Single by Blake Shelton featuring Trace Adkins

from the album Fully Loaded: God's Country
- Released: August 16, 2019
- Genre: Country rap
- Length: 3:27
- Label: Warner Bros. Nashville
- Songwriter(s): David Garcia; Brett Tyler; Michael Hardy;
- Producer(s): Scott Hendricks

Blake Shelton singles chronology
| "Dive Bar" (2019) | "Hell Right" (2019) | "Nobody but You" (2020) |

Trace Adkins singles chronology
| "Still a Soldier" (2017) | "Hell Right" (2019) | "This Old House" (2019) |

= Hell Right =

"Hell Right" is a song written by David Garcia, Brett Tyler and Michael Hardy, and recorded by American country music artist Blake Shelton, featuring guest vocals from fellow country artist Trace Adkins. It was released on August 16, 2019 as the second single from Shelton's compilation album Fully Loaded: God's Country.

==Background==

"Hell Right" was written by David Garcia, Brett Tyler, and Hardy, the latter of whom also co-wrote Shelton's previous single, "God's Country". The song was written on May 29, 2019, a few months after "God’s Country" was recorded. Shelton heard the song, and recorded and released it within a month and a half. According to Shelton, the song is about "taking things to the max," and that "you can raise hell or you can raise hell right". The song also takes a jab at Lil Nas X's hit song "Old Town Road" in the line, sung by Shelton, "then the girl from the small town took off the 'Old Town' and put on a little Hank Jr."

"Hell Right" marks the second time that Shelton and Adkins have collaborated on a single release, following 2009's "Hillbilly Bone", which was a Number One hit on the Billboard Hot Country Songs chart.

==Commercial performance==
"Hell Right" reached a peak of number 18 on the Billboard Country Airplay chart, becoming Shelton's lowest-peaking single and his first to miss the top 10 since 2007's "The More I Drink". It was Adkins' first Top 20 country single since "Just Fishin'" in 2011.

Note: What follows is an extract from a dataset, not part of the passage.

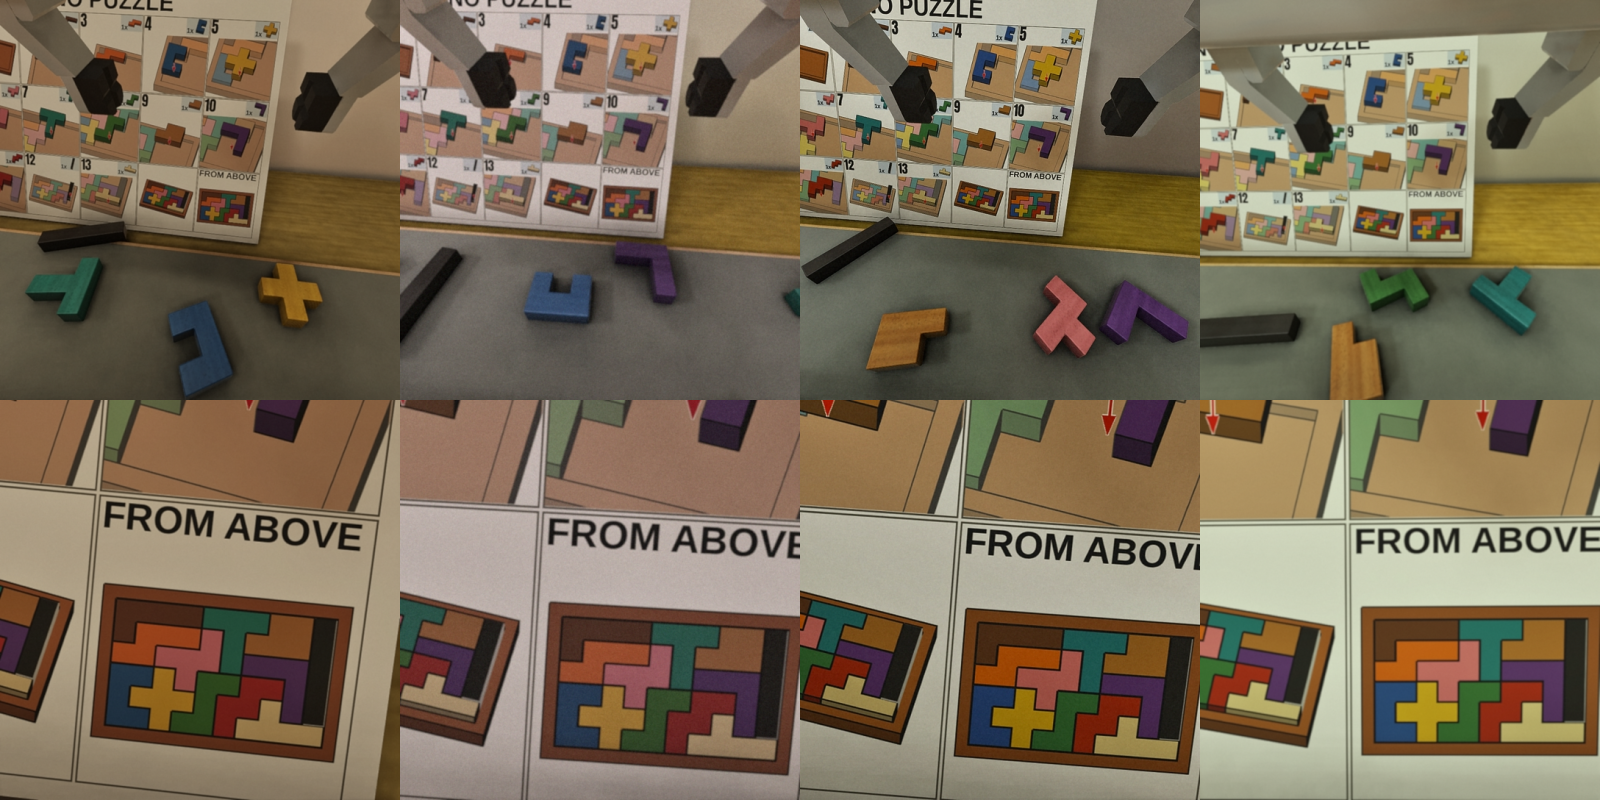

It has sold 97,000 copies in the United States as of January 2020.
The song was certified gold by RIAA on February 27, 2020.

==Charts==

===Weekly charts===

Weekly chart performance for "Hell Right"
| Chart (2019–2020) | Peak position |
|---|---|
| Australia Country (The Music Network) | 27 |
| Canada Country (Billboard) | 36 |
| Canada Digital Song Sales (Billboard) | 19 |
| US Billboard Hot 100 | 99 |
| US Country Airplay (Billboard) | 18 |
| US Hot Country Songs (Billboard) | 14 |

===Year-end charts===

2019 year-end chart performance for "Hell Right"
| Chart (2019) | Position |
|---|---|
| US Hot Country Songs (Billboard) | 84 |

2020 year-end chart performance for "Hell Right"
| Chart (2020) | Position |
|---|---|
| US Hot Country Songs (Billboard) | 89 |

==Certifications==

| Region | Certification | Certified units/sales |
| Canada (Music Canada) | Gold | 40,000^{‡} |
| United States (RIAA) | Gold | 500,000^{‡} |
^{‡} Sales+streaming figures based on certification alone.